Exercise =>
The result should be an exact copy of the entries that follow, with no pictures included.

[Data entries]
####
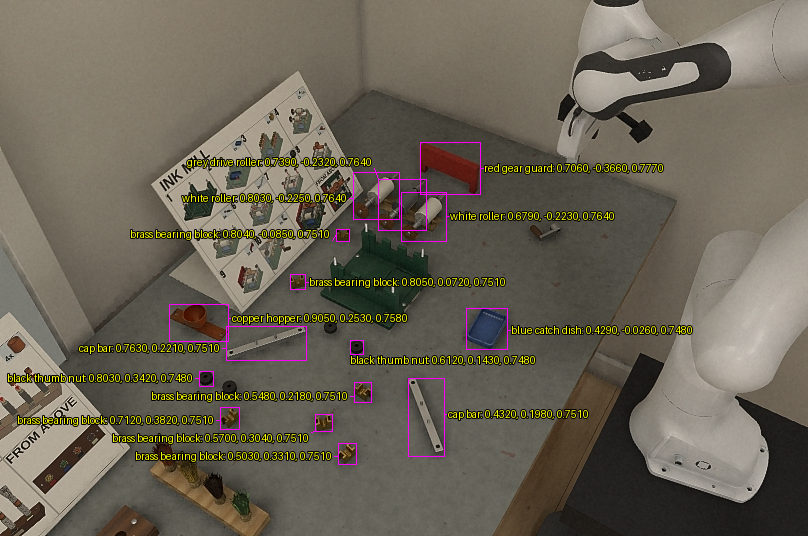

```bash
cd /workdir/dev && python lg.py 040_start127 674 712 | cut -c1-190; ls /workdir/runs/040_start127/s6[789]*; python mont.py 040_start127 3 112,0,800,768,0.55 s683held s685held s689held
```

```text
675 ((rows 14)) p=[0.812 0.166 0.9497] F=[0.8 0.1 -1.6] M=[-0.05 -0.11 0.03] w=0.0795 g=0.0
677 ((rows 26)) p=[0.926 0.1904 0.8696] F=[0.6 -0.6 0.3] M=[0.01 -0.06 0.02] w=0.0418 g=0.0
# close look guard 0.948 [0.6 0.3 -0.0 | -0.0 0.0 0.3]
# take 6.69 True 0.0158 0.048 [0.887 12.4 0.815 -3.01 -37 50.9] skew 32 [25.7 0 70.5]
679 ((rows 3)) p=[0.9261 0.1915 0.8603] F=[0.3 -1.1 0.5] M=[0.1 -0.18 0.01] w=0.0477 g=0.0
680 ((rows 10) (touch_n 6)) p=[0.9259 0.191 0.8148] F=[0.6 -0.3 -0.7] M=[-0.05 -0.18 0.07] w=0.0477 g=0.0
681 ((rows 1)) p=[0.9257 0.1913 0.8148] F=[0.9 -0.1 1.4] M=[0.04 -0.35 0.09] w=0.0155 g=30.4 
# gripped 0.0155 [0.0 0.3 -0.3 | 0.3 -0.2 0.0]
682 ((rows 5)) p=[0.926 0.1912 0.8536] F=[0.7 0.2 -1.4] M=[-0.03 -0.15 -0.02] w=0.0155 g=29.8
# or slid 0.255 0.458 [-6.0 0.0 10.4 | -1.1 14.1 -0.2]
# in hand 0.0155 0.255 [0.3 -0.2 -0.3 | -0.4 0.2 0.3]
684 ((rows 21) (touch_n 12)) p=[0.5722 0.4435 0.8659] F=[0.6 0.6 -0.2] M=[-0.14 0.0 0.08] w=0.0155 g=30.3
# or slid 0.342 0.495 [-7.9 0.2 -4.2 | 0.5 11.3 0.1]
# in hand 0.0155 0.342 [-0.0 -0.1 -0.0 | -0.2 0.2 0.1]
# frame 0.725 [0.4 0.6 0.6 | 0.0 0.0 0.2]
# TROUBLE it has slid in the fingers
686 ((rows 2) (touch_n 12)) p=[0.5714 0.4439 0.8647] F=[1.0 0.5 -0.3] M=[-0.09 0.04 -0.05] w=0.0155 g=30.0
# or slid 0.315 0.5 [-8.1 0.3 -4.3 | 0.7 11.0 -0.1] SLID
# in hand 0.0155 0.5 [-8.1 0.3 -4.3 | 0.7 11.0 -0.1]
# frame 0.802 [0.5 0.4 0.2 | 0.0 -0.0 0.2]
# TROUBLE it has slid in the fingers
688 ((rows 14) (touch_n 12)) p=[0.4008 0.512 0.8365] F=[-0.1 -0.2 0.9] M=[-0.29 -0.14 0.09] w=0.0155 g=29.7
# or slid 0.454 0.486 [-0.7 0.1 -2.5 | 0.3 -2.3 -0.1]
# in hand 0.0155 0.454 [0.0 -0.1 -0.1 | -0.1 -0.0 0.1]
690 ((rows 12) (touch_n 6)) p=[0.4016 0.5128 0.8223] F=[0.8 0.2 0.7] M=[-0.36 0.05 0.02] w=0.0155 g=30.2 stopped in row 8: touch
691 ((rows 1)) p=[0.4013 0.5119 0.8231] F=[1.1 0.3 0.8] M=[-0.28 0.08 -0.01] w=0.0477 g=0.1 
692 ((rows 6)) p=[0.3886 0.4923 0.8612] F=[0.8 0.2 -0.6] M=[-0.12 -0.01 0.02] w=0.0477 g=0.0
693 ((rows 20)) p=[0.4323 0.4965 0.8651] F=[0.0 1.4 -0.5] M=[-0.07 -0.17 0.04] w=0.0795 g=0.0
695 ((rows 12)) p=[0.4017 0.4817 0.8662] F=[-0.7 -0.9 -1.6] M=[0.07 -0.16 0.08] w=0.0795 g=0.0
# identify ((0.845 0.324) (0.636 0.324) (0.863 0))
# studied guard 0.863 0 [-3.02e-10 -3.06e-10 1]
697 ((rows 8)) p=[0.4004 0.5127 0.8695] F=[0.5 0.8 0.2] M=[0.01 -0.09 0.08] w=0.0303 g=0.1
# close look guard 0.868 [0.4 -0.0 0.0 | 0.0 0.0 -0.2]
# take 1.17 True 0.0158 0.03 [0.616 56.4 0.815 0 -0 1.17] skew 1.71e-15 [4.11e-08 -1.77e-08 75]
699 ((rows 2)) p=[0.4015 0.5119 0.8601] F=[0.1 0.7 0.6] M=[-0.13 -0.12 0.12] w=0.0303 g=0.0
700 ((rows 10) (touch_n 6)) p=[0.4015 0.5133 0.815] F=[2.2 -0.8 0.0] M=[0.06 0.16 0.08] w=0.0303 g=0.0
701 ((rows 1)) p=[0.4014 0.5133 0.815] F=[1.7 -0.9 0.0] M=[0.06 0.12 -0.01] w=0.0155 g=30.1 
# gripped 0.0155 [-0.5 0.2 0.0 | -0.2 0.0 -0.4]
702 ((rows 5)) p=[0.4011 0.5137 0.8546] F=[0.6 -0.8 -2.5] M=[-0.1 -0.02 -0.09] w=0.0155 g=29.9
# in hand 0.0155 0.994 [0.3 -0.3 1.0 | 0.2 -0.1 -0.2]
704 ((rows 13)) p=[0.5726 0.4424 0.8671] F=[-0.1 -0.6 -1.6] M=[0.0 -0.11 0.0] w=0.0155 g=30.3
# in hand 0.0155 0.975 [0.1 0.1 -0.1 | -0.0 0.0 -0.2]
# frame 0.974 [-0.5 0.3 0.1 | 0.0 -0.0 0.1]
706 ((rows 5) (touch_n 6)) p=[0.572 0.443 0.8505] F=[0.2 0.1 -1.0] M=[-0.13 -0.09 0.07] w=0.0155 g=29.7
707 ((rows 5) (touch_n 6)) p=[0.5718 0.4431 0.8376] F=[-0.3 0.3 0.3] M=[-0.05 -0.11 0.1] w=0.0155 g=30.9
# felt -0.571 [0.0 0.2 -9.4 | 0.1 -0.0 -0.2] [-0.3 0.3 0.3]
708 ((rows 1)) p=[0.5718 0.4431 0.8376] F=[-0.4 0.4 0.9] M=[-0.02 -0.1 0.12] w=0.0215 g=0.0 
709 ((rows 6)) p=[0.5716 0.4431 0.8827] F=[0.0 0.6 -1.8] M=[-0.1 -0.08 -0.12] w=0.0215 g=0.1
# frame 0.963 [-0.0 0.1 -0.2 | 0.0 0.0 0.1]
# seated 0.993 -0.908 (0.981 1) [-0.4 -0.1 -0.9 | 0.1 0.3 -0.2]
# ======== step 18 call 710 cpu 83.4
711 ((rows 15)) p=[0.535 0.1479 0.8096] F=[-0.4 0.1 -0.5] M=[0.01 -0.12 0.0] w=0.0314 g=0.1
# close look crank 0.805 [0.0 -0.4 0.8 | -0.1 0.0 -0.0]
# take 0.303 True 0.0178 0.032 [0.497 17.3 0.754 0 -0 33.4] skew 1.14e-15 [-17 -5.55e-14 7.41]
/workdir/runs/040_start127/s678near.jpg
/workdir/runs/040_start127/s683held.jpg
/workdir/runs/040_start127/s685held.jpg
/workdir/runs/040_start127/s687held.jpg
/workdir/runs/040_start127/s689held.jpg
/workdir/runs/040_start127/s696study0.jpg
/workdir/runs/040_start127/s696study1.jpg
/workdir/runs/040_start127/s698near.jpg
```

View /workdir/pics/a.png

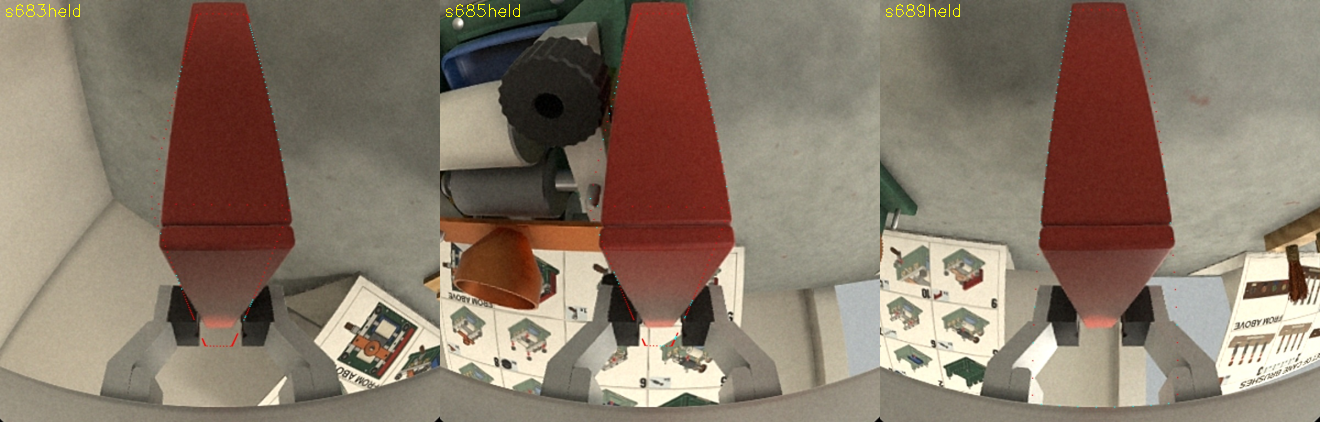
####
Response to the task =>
```bash
cd /workdir/dev && python lg.py 040_start127 674 712 | cut -c1-190; ls /workdir/runs/040_start127/s6[789]*; python mont.py 040_start127 3 112,0,800,768,0.55 s683held s685held s689held
```

```text
675 ((rows 14)) p=[0.812 0.166 0.9497] F=[0.8 0.1 -1.6] M=[-0.05 -0.11 0.03] w=0.0795 g=0.0
677 ((rows 26)) p=[0.926 0.1904 0.8696] F=[0.6 -0.6 0.3] M=[0.01 -0.06 0.02] w=0.0418 g=0.0
# close look guard 0.948 [0.6 0.3 -0.0 | -0.0 0.0 0.3]
# take 6.69 True 0.0158 0.048 [0.887 12.4 0.815 -3.01 -37 50.9] skew 32 [25.7 0 70.5]
679 ((rows 3)) p=[0.9261 0.1915 0.8603] F=[0.3 -1.1 0.5] M=[0.1 -0.18 0.01] w=0.0477 g=0.0
680 ((rows 10) (touch_n 6)) p=[0.9259 0.191 0.8148] F=[0.6 -0.3 -0.7] M=[-0.05 -0.18 0.07] w=0.0477 g=0.0
681 ((rows 1)) p=[0.9257 0.1913 0.8148] F=[0.9 -0.1 1.4] M=[0.04 -0.35 0.09] w=0.0155 g=30.4 
# gripped 0.0155 [0.0 0.3 -0.3 | 0.3 -0.2 0.0]
682 ((rows 5)) p=[0.926 0.1912 0.8536] F=[0.7 0.2 -1.4] M=[-0.03 -0.15 -0.02] w=0.0155 g=29.8
# or slid 0.255 0.458 [-6.0 0.0 10.4 | -1.1 14.1 -0.2]
# in hand 0.0155 0.255 [0.3 -0.2 -0.3 | -0.4 0.2 0.3]
684 ((rows 21) (touch_n 12)) p=[0.5722 0.4435 0.8659] F=[0.6 0.6 -0.2] M=[-0.14 0.0 0.08] w=0.0155 g=30.3
# or slid 0.342 0.495 [-7.9 0.2 -4.2 | 0.5 11.3 0.1]
# in hand 0.0155 0.342 [-0.0 -0.1 -0.0 | -0.2 0.2 0.1]
# frame 0.725 [0.4 0.6 0.6 | 0.0 0.0 0.2]
# TROUBLE it has slid in the fingers
686 ((rows 2) (touch_n 12)) p=[0.5714 0.4439 0.8647] F=[1.0 0.5 -0.3] M=[-0.09 0.04 -0.05] w=0.0155 g=30.0
# or slid 0.315 0.5 [-8.1 0.3 -4.3 | 0.7 11.0 -0.1] SLID
# in hand 0.0155 0.5 [-8.1 0.3 -4.3 | 0.7 11.0 -0.1]
# frame 0.802 [0.5 0.4 0.2 | 0.0 -0.0 0.2]
# TROUBLE it has slid in the fingers
688 ((rows 14) (touch_n 12)) p=[0.4008 0.512 0.8365] F=[-0.1 -0.2 0.9] M=[-0.29 -0.14 0.09] w=0.0155 g=29.7
# or slid 0.454 0.486 [-0.7 0.1 -2.5 | 0.3 -2.3 -0.1]
# in hand 0.0155 0.454 [0.0 -0.1 -0.1 | -0.1 -0.0 0.1]
690 ((rows 12) (touch_n 6)) p=[0.4016 0.5128 0.8223] F=[0.8 0.2 0.7] M=[-0.36 0.05 0.02] w=0.0155 g=30.2 stopped in row 8: touch
691 ((rows 1)) p=[0.4013 0.5119 0.8231] F=[1.1 0.3 0.8] M=[-0.28 0.08 -0.01] w=0.0477 g=0.1 
692 ((rows 6)) p=[0.3886 0.4923 0.8612] F=[0.8 0.2 -0.6] M=[-0.12 -0.01 0.02] w=0.0477 g=0.0
693 ((rows 20)) p=[0.4323 0.4965 0.8651] F=[0.0 1.4 -0.5] M=[-0.07 -0.17 0.04] w=0.0795 g=0.0
695 ((rows 12)) p=[0.4017 0.4817 0.8662] F=[-0.7 -0.9 -1.6] M=[0.07 -0.16 0.08] w=0.0795 g=0.0
# identify ((0.845 0.324) (0.636 0.324) (0.863 0))
# studied guard 0.863 0 [-3.02e-10 -3.06e-10 1]
697 ((rows 8)) p=[0.4004 0.5127 0.8695] F=[0.5 0.8 0.2] M=[0.01 -0.09 0.08] w=0.0303 g=0.1
# close look guard 0.868 [0.4 -0.0 0.0 | 0.0 0.0 -0.2]
# take 1.17 True 0.0158 0.03 [0.616 56.4 0.815 0 -0 1.17] skew 1.71e-15 [4.11e-08 -1.77e-08 75]
699 ((rows 2)) p=[0.4015 0.5119 0.8601] F=[0.1 0.7 0.6] M=[-0.13 -0.12 0.12] w=0.0303 g=0.0
700 ((rows 10) (touch_n 6)) p=[0.4015 0.5133 0.815] F=[2.2 -0.8 0.0] M=[0.06 0.16 0.08] w=0.0303 g=0.0
701 ((rows 1)) p=[0.4014 0.5133 0.815] F=[1.7 -0.9 0.0] M=[0.06 0.12 -0.01] w=0.0155 g=30.1 
# gripped 0.0155 [-0.5 0.2 0.0 | -0.2 0.0 -0.4]
702 ((rows 5)) p=[0.4011 0.5137 0.8546] F=[0.6 -0.8 -2.5] M=[-0.1 -0.02 -0.09] w=0.0155 g=29.9
# in hand 0.0155 0.994 [0.3 -0.3 1.0 | 0.2 -0.1 -0.2]
704 ((rows 13)) p=[0.5726 0.4424 0.8671] F=[-0.1 -0.6 -1.6] M=[0.0 -0.11 0.0] w=0.0155 g=30.3
# in hand 0.0155 0.975 [0.1 0.1 -0.1 | -0.0 0.0 -0.2]
# frame 0.974 [-0.5 0.3 0.1 | 0.0 -0.0 0.1]
706 ((rows 5) (touch_n 6)) p=[0.572 0.443 0.8505] F=[0.2 0.1 -1.0] M=[-0.13 -0.09 0.07] w=0.0155 g=29.7
707 ((rows 5) (touch_n 6)) p=[0.5718 0.4431 0.8376] F=[-0.3 0.3 0.3] M=[-0.05 -0.11 0.1] w=0.0155 g=30.9
# felt -0.571 [0.0 0.2 -9.4 | 0.1 -0.0 -0.2] [-0.3 0.3 0.3]
708 ((rows 1)) p=[0.5718 0.4431 0.8376] F=[-0.4 0.4 0.9] M=[-0.02 -0.1 0.12] w=0.0215 g=0.0 
709 ((rows 6)) p=[0.5716 0.4431 0.8827] F=[0.0 0.6 -1.8] M=[-0.1 -0.08 -0.12] w=0.0215 g=0.1
# frame 0.963 [-0.0 0.1 -0.2 | 0.0 0.0 0.1]
# seated 0.993 -0.908 (0.981 1) [-0.4 -0.1 -0.9 | 0.1 0.3 -0.2]
# ======== step 18 call 710 cpu 83.4
711 ((rows 15)) p=[0.535 0.1479 0.8096] F=[-0.4 0.1 -0.5] M=[0.01 -0.12 0.0] w=0.0314 g=0.1
# close look crank 0.805 [0.0 -0.4 0.8 | -0.1 0.0 -0.0]
# take 0.303 True 0.0178 0.032 [0.497 17.3 0.754 0 -0 33.4] skew 1.14e-15 [-17 -5.55e-14 7.41]
/workdir/runs/040_start127/s678near.jpg
/workdir/runs/040_start127/s683held.jpg
/workdir/runs/040_start127/s685held.jpg
/workdir/runs/040_start127/s687held.jpg
/workdir/runs/040_start127/s689held.jpg
/workdir/runs/040_start127/s696study0.jpg
/workdir/runs/040_start127/s696study1.jpg
/workdir/runs/040_start127/s698near.jpg
```

View /workdir/pics/a.png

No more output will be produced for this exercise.